TV will tear us apart – the future of political polarization in American media: Matt Novak at the Smithsonian’s great blog Paleofuture uncovers a remarkable 1969 Paul Baran prediction about politics and media.

As the world stopped turning – Lynn Liccardo talks about soap operas (part one): Henry Jenkins’ Confessions of an Aca-Fan blog hosts a conversation between Sam Ford and Ms Liccardo, who is truly interesting on As the World Turns (which debuted in 1956) and other serialised television narratives; part two of the exchange is here.

Channel 4’s Dogging Tales drives Twitter conversation: analysis of second-screen activity around Thursday’s doc from Kirsten Williams at SecondSync.

When New York City tamed the feared gunslinger Bat Masterson: also from the Smithsonian, another tremendous slice of urban history from Gilbert King at Past Imperfect.

• Moby celebrates L.A. architecture: the Getty-sponsored Pacific Standard Time project in Los Angeles is cranking up a new series of exhibitions and events, this time about modern architecture in and around the city from 1940 to 1990 – this is the engaging trailer with musician and DJ Moby…

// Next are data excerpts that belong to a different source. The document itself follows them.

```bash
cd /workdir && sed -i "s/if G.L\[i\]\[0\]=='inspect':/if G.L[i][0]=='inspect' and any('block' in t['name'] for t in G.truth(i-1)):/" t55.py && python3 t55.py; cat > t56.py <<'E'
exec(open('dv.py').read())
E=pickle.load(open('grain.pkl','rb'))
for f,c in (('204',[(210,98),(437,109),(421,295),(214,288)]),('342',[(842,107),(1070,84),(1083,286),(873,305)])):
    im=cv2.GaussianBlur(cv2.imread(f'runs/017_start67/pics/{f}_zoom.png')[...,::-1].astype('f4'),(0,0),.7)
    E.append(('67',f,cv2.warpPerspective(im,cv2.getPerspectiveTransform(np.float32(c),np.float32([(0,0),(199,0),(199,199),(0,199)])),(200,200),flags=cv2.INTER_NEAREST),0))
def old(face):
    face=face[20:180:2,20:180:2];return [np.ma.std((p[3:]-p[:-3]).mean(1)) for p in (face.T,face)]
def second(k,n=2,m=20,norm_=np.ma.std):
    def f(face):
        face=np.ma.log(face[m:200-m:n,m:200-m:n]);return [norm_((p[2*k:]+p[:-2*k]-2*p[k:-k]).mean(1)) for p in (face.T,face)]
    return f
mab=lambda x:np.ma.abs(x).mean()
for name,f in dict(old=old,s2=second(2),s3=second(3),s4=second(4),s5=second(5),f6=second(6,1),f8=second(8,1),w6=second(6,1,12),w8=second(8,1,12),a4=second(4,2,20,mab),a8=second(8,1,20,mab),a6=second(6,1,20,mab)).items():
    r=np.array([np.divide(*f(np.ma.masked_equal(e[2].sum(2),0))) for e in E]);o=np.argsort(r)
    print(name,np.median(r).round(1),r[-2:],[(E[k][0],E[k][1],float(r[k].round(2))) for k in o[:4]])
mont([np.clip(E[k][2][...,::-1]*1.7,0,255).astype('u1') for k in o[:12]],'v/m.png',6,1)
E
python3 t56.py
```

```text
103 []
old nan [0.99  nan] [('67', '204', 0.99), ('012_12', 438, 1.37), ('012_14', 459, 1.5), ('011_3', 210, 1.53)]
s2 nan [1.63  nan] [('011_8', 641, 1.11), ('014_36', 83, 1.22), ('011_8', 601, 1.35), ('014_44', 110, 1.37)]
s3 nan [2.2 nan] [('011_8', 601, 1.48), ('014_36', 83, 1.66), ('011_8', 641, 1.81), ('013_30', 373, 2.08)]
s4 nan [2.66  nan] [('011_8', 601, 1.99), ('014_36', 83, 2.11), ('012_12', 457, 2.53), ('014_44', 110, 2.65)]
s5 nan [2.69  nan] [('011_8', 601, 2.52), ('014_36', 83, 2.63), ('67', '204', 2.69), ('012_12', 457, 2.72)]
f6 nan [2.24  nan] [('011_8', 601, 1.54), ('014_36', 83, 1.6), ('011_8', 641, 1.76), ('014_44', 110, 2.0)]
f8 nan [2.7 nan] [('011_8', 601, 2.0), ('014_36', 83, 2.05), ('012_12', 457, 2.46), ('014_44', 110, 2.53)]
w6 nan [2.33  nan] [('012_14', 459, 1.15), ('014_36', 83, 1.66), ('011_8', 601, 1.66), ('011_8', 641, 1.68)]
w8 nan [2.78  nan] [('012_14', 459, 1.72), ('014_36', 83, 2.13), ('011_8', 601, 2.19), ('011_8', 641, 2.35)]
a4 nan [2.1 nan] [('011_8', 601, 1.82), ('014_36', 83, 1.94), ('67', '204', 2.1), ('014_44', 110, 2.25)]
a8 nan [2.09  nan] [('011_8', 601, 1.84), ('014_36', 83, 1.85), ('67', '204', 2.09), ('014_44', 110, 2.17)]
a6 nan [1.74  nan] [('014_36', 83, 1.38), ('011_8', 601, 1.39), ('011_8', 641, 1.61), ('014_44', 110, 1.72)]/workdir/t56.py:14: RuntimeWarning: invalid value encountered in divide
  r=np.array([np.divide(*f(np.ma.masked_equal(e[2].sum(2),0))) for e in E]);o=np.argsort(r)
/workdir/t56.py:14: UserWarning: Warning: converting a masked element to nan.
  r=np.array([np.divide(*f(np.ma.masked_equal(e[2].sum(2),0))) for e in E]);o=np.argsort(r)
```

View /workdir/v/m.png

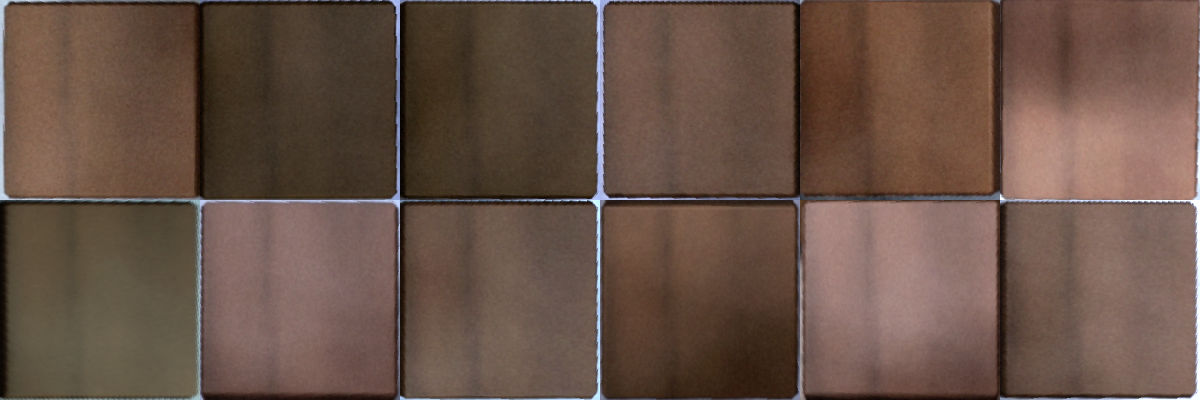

Southern California architecture – the missing early years from PSTP: … and this is an initial considered response from the L. A. Times‘ architecture critic Christopher Hawthorne.

Scientology – the story: Diane Johnson for The New York Review of Books reviews Lawrence Wright’s ‘evenhanded, chilling, and distinctly circumspect investigation’.

The bad-boy brand: Lizzie Widdicombe in The New Yorker on Vice (the entertainment conglomerate, that is).

If books then… what now? Books face the future: a stimulating post from Frank Rose at Deep Media on books as data, tech, links and, well, not books.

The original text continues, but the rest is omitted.